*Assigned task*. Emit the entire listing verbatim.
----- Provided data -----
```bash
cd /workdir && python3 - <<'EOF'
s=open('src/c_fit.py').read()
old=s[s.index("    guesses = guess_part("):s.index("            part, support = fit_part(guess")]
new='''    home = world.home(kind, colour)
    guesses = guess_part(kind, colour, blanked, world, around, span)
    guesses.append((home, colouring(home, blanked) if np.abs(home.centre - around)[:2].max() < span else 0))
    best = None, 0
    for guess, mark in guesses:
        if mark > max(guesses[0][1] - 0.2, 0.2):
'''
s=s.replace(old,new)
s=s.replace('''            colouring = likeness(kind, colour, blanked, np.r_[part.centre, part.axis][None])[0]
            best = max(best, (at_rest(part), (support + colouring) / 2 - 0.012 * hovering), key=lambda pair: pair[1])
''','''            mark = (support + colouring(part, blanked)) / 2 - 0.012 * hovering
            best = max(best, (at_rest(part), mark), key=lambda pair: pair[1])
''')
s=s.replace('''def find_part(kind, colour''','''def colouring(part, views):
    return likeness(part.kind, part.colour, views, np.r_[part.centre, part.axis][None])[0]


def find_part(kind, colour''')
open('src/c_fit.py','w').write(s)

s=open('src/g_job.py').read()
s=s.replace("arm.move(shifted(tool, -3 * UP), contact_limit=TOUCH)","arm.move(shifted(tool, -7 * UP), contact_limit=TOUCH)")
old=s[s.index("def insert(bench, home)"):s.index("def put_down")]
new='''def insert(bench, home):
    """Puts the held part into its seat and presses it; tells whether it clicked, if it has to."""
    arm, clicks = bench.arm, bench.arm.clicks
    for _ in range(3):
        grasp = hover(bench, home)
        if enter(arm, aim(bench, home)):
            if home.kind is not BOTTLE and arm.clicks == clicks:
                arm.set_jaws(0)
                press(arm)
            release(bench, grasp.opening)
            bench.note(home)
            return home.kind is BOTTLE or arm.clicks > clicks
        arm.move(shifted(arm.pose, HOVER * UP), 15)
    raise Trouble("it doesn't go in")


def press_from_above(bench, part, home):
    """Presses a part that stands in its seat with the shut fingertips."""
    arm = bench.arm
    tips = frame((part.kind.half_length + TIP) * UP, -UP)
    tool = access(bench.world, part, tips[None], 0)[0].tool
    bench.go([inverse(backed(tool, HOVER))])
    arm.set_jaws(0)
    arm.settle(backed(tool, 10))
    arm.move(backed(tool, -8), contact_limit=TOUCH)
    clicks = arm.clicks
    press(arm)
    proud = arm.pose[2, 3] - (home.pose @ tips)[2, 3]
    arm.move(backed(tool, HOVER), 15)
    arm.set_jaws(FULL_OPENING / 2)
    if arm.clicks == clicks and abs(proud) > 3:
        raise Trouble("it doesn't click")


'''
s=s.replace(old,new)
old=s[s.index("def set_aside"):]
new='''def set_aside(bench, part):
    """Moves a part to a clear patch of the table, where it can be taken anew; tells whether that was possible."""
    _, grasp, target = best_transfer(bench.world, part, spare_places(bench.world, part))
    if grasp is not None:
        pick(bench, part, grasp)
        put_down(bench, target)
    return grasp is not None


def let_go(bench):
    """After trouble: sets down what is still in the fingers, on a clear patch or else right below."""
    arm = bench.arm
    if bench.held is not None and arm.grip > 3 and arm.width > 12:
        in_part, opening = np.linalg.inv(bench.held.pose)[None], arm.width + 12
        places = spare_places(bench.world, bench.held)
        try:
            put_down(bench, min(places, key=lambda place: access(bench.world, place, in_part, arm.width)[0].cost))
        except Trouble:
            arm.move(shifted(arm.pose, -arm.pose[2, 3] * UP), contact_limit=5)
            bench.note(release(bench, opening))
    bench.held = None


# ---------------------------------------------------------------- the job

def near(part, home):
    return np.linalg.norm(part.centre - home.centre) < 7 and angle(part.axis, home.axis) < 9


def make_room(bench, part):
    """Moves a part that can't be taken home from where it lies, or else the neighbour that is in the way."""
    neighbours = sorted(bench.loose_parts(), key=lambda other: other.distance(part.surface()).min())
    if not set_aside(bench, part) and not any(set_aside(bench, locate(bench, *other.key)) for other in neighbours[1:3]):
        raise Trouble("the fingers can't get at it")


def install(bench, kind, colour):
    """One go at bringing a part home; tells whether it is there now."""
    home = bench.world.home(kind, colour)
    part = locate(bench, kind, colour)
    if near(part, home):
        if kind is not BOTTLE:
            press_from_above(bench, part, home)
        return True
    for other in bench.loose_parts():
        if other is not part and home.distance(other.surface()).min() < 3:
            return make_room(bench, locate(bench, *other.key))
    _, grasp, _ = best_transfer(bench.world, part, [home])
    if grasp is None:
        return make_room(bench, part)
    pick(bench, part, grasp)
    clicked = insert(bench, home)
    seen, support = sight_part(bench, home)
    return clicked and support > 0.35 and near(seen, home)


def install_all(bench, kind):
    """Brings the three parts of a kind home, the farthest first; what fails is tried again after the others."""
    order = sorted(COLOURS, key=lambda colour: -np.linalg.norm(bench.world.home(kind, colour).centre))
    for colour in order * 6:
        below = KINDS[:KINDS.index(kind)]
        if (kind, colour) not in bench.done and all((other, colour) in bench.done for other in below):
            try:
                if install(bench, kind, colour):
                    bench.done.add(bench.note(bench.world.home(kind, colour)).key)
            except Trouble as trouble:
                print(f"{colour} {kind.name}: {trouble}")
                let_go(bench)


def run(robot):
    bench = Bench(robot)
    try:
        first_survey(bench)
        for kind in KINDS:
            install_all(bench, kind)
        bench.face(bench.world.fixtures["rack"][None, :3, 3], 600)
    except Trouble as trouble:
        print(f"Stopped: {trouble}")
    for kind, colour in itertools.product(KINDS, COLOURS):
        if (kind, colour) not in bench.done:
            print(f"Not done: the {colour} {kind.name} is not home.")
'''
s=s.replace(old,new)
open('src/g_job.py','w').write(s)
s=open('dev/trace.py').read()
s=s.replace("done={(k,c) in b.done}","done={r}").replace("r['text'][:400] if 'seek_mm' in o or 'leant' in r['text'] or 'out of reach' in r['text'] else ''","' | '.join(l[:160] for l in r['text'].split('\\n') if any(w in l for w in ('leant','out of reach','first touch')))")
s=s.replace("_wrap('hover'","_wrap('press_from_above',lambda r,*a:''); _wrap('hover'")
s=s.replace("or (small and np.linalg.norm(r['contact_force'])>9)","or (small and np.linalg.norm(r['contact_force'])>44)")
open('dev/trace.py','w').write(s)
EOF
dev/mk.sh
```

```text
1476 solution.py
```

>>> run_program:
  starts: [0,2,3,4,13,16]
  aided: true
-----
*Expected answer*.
```bash
cd /workdir && python3 - <<'EOF'
s=open('src/c_fit.py').read()
old=s[s.index("    guesses = guess_part("):s.index("            part, support = fit_part(guess")]
new='''    home = world.home(kind, colour)
    guesses = guess_part(kind, colour, blanked, world, around, span)
    guesses.append((home, colouring(home, blanked) if np.abs(home.centre - around)[:2].max() < span else 0))
    best = None, 0
    for guess, mark in guesses:
        if mark > max(guesses[0][1] - 0.2, 0.2):
'''
s=s.replace(old,new)
s=s.replace('''            colouring = likeness(kind, colour, blanked, np.r_[part.centre, part.axis][None])[0]
            best = max(best, (at_rest(part), (support + colouring) / 2 - 0.012 * hovering), key=lambda pair: pair[1])
''','''            mark = (support + colouring(part, blanked)) / 2 - 0.012 * hovering
            best = max(best, (at_rest(part), mark), key=lambda pair: pair[1])
''')
s=s.replace('''def find_part(kind, colour''','''def colouring(part, views):
    return likeness(part.kind, part.colour, views, np.r_[part.centre, part.axis][None])[0]


def find_part(kind, colour''')
open('src/c_fit.py','w').write(s)

s=open('src/g_job.py').read()
s=s.replace("arm.move(shifted(tool, -3 * UP), contact_limit=TOUCH)","arm.move(shifted(tool, -7 * UP), contact_limit=TOUCH)")
old=s[s.index("def insert(bench, home)"):s.index("def put_down")]
new='''def insert(bench, home):
    """Puts the held part into its seat and presses it; tells whether it clicked, if it has to."""
    arm, clicks = bench.arm, bench.arm.clicks
    for _ in range(3):
        grasp = hover(bench, home)
        if enter(arm, aim(bench, home)):
            if home.kind is not BOTTLE and arm.clicks == clicks:
                arm.set_jaws(0)
                press(arm)
            release(bench, grasp.opening)
            bench.note(home)
            return home.kind is BOTTLE or arm.clicks > clicks
        arm.move(shifted(arm.pose, HOVER * UP), 15)
    raise Trouble("it doesn't go in")


def press_from_above(bench, part, home):
    """Presses a part that stands in its seat with the shut fingertips."""
    arm = bench.arm
    tips = frame((part.kind.half_length + TIP) * UP, -UP)
    tool = access(bench.world, part, tips[None], 0)[0].tool
    bench.go([inverse(backed(tool, HOVER))])
    arm.set_jaws(0)
    arm.settle(backed(tool, 10))
    arm.move(backed(tool, -8), contact_limit=TOUCH)
    clicks = arm.clicks
    press(arm)
    proud = arm.pose[2, 3] - (home.pose @ tips)[2, 3]
    arm.move(backed(tool, HOVER), 15)
    arm.set_jaws(FULL_OPENING / 2)
    if arm.clicks == clicks and abs(proud) > 3:
        raise Trouble("it doesn't click")


'''
s=s.replace(old,new)
old=s[s.index("def set_aside"):]
new='''def set_aside(bench, part):
    """Moves a part to a clear patch of the table, where it can be taken anew; tells whether that was possible."""
    _, grasp, target = best_transfer(bench.world, part, spare_places(bench.world, part))
    if grasp is not None:
        pick(bench, part, grasp)
        put_down(bench, target)
    return grasp is not None


def let_go(bench):
    """After trouble: sets down what is still in the fingers, on a clear patch or else right below."""
    arm = bench.arm
    if bench.held is not None and arm.grip > 3 and arm.width > 12:
        in_part, opening = np.linalg.inv(bench.held.pose)[None], arm.width + 12
        places = spare_places(bench.world, bench.held)
        try:
            put_down(bench, min(places, key=lambda place: access(bench.world, place, in_part, arm.width)[0].cost))
        except Trouble:
            arm.move(shifted(arm.pose, -arm.pose[2, 3] * UP), contact_limit=5)
            bench.note(release(bench, opening))
    bench.held = None


# ---------------------------------------------------------------- the job

def near(part, home):
    return np.linalg.norm(part.centre - home.centre) < 7 and angle(part.axis, home.axis) < 9


def make_room(bench, part):
    """Moves a part that can't be taken home from where it lies, or else the neighbour that is in the way."""
    neighbours = sorted(bench.loose_parts(), key=lambda other: other.distance(part.surface()).min())
    if not set_aside(bench, part) and not any(set_aside(bench, locate(bench, *other.key)) for other in neighbours[1:3]):
        raise Trouble("the fingers can't get at it")


def install(bench, kind, colour):
    """One go at bringing a part home; tells whether it is there now."""
    home = bench.world.home(kind, colour)
    part = locate(bench, kind, colour)
    if near(part, home):
        if kind is not BOTTLE:
            press_from_above(bench, part, home)
        return True
    for other in bench.loose_parts():
        if other is not part and home.distance(other.surface()).min() < 3:
            return make_room(bench, locate(bench, *other.key))
    _, grasp, _ = best_transfer(bench.world, part, [home])
    if grasp is None:
        return make_room(bench, part)
    pick(bench, part, grasp)
    clicked = insert(bench, home)
    seen, support = sight_part(bench, home)
    return clicked and support > 0.35 and near(seen, home)


def install_all(bench, kind):
    """Brings the three parts of a kind home, the farthest first; what fails is tried again after the others."""
    order = sorted(COLOURS, key=lambda colour: -np.linalg.norm(bench.world.home(kind, colour).centre))
    for colour in order * 6:
        below = KINDS[:KINDS.index(kind)]
        if (kind, colour) not in bench.done and all((other, colour) in bench.done for other in below):
            try:
                if install(bench, kind, colour):
                    bench.done.add(bench.note(bench.world.home(kind, colour)).key)
            except Trouble as trouble:
                print(f"{colour} {kind.name}: {trouble}")
                let_go(bench)


def run(robot):
    bench = Bench(robot)
    try:
        first_survey(bench)
        for kind in KINDS:
            install_all(bench, kind)
        bench.face(bench.world.fixtures["rack"][None, :3, 3], 600)
    except Trouble as trouble:
        print(f"Stopped: {trouble}")
    for kind, colour in itertools.product(KINDS, COLOURS):
        if (kind, colour) not in bench.done:
            print(f"Not done: the {colour} {kind.name} is not home.")
'''
s=s.replace(old,new)
open('src/g_job.py','w').write(s)
s=open('dev/trace.py').read()
s=s.replace("done={(k,c) in b.done}","done={r}").replace("r['text'][:400] if 'seek_mm' in o or 'leant' in r['text'] or 'out of reach' in r['text'] else ''","' | '.join(l[:160] for l in r['text'].split('\\n') if any(w in l for w in ('leant','out of reach','first touch')))")
s=s.replace("_wrap('hover'","_wrap('press_from_above',lambda r,*a:''); _wrap('hover'")
s=s.replace("or (small and np.linalg.norm(r['contact_force'])>9)","or (small and np.linalg.norm(r['contact_force'])>44)")
open('dev/trace.py','w').write(s)
EOF
dev/mk.sh
```

```text
1476 solution.py
```

>>> run_program:
  starts: [0,2,3,4,13,16]
  aided: true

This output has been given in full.